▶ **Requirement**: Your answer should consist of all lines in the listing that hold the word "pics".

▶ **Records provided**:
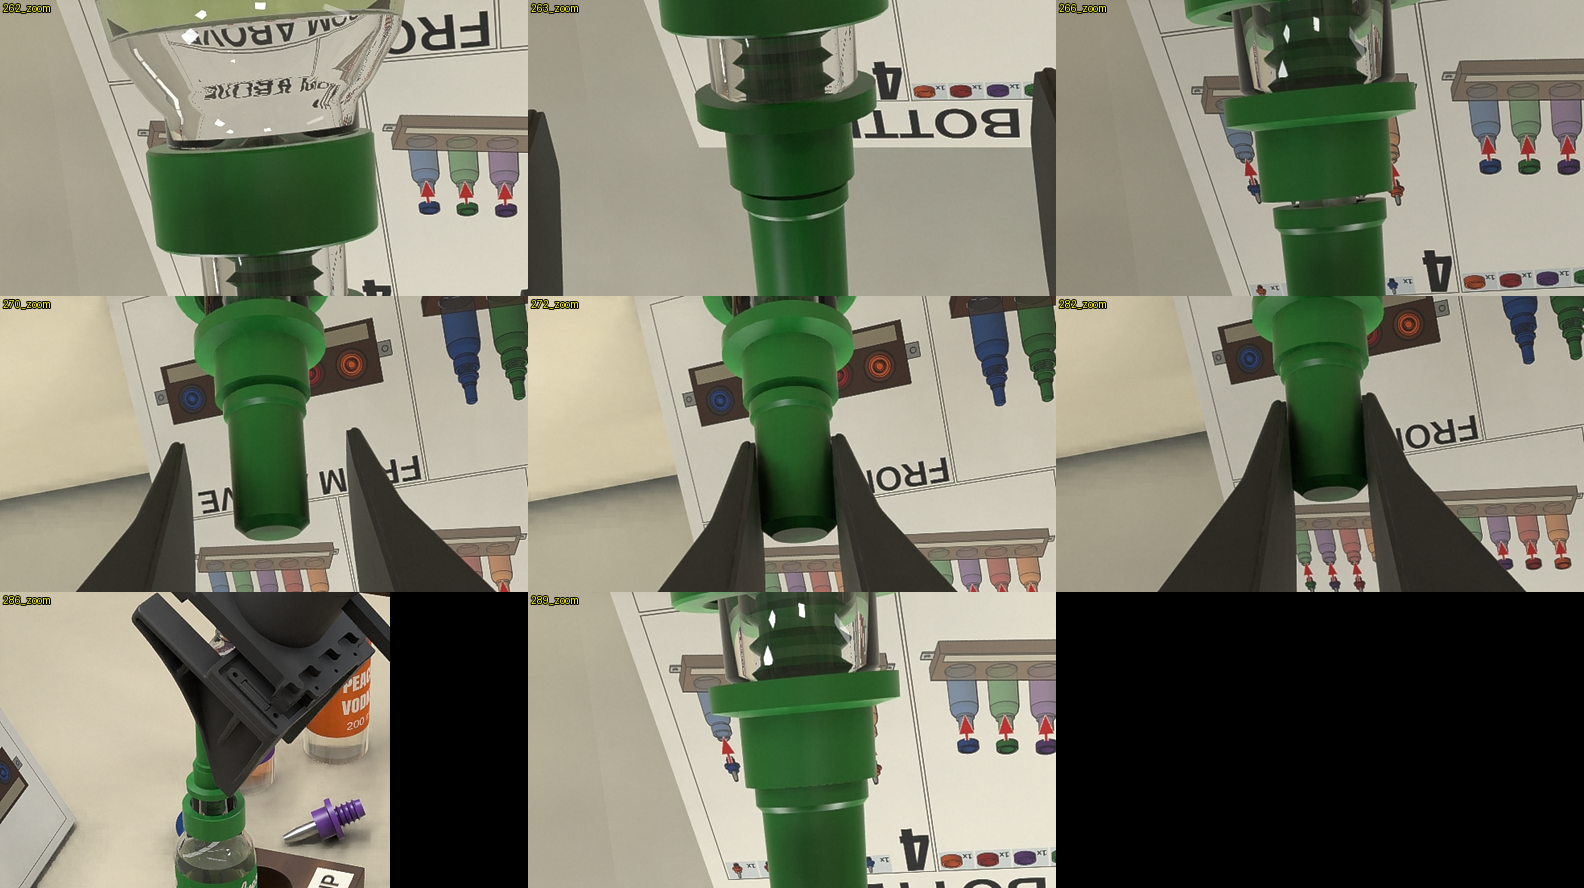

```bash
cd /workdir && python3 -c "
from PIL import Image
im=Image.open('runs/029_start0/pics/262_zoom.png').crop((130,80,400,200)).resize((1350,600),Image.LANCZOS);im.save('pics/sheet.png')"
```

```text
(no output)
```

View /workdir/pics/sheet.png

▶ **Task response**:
im=Image.open('runs/029_start0/pics/262_zoom.png').crop((130,80,400,200)).resize((1350,600),Image.LANCZOS);im.save('pics/sheet.png')"
View /workdir/pics/sheet.png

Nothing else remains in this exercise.